Giggling, excited chatter, gossipy exchanges, teenage girls in groups, fun, freedom and feisty-ness are all hallmarks of living in a hostel.
I know I am probably biased when I say that every girl should live in hostel at least once in her lifetime. After all, I am a product of this place – where even a shy doormat of a girl transforms into a confident woman, ready to face the world. It is said that what doesn’t kill you only makes you stronger. Nowhere is this more evident than a hostel, where all your primal survival skills are put to the test, and you surprise yourself by discovering aspects of your personality that you never knew existed, as you struggle successfully to emerge a survivor. Here is a list of the skills that I, and every girl who has lived in a hostel, has picked up:
Rule number one of living in a hostel is to leave behind the fussy, picky, spoilt brat that you were at home. Because this is a place where Darwin’s laws apply. It is the survival of the fittest. Never mind if you have never stepped out of your comfort zone before, never mind if you have led a sheltered, protected life until now, never mind if you had an army of maids at home, who even made your bed. It’s time to let go of all that and learn to adapt quickly!

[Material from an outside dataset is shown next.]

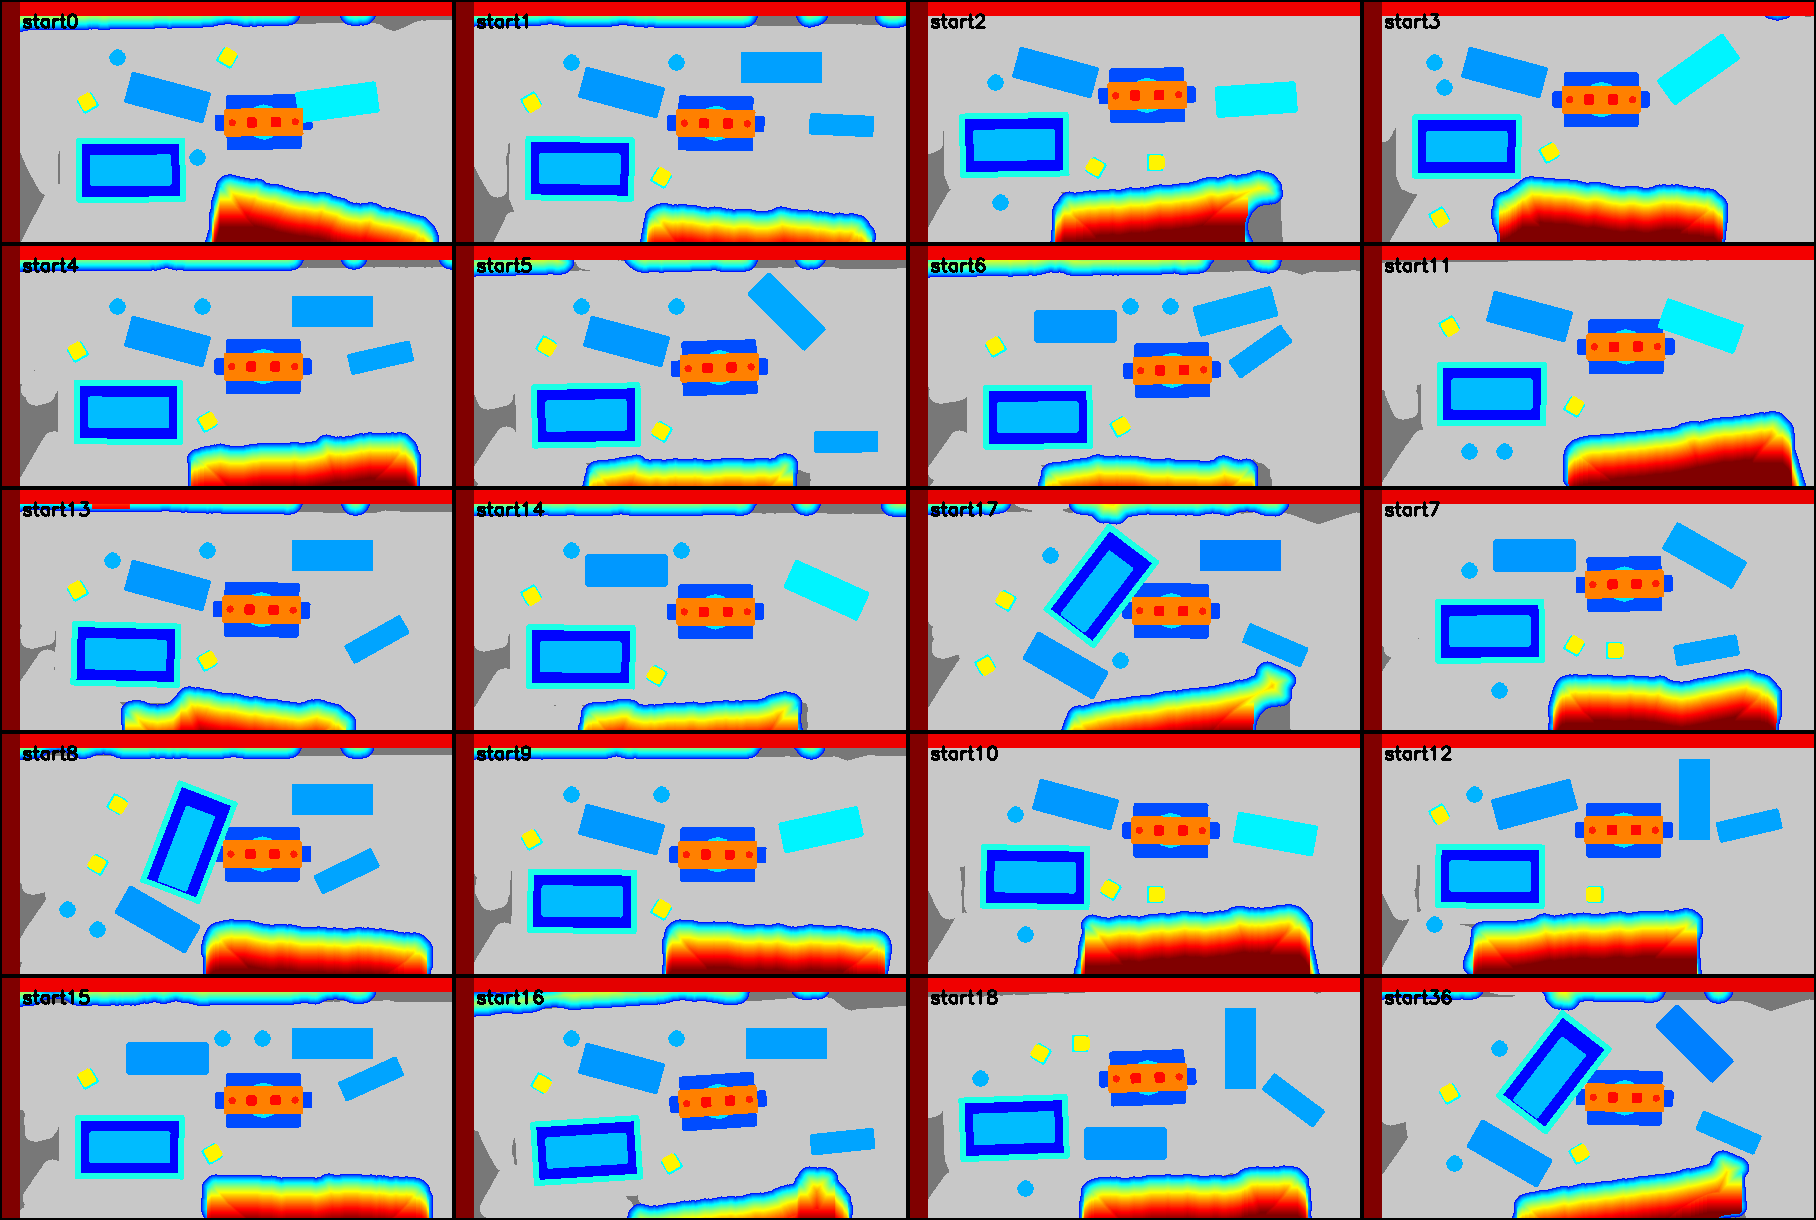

If you want to survive, you have to learn to eat any thing that is edible. I still remember fondly our hostel ‘rice plate’, costing all of 5 Rupees. With compartments for curd, one fluid sabzi, one dry sabzi, rice ‘daal marke’ (with a very miserly amount of daal and a few yellow coloured lentil grains on the rice), and some very oily pooris. It was a staple at lunch and dinner.
Too bad if you could not identify the shapeless sabzi disguised with plenty of oil and spice, you just ate it, and soon learnt to even like it.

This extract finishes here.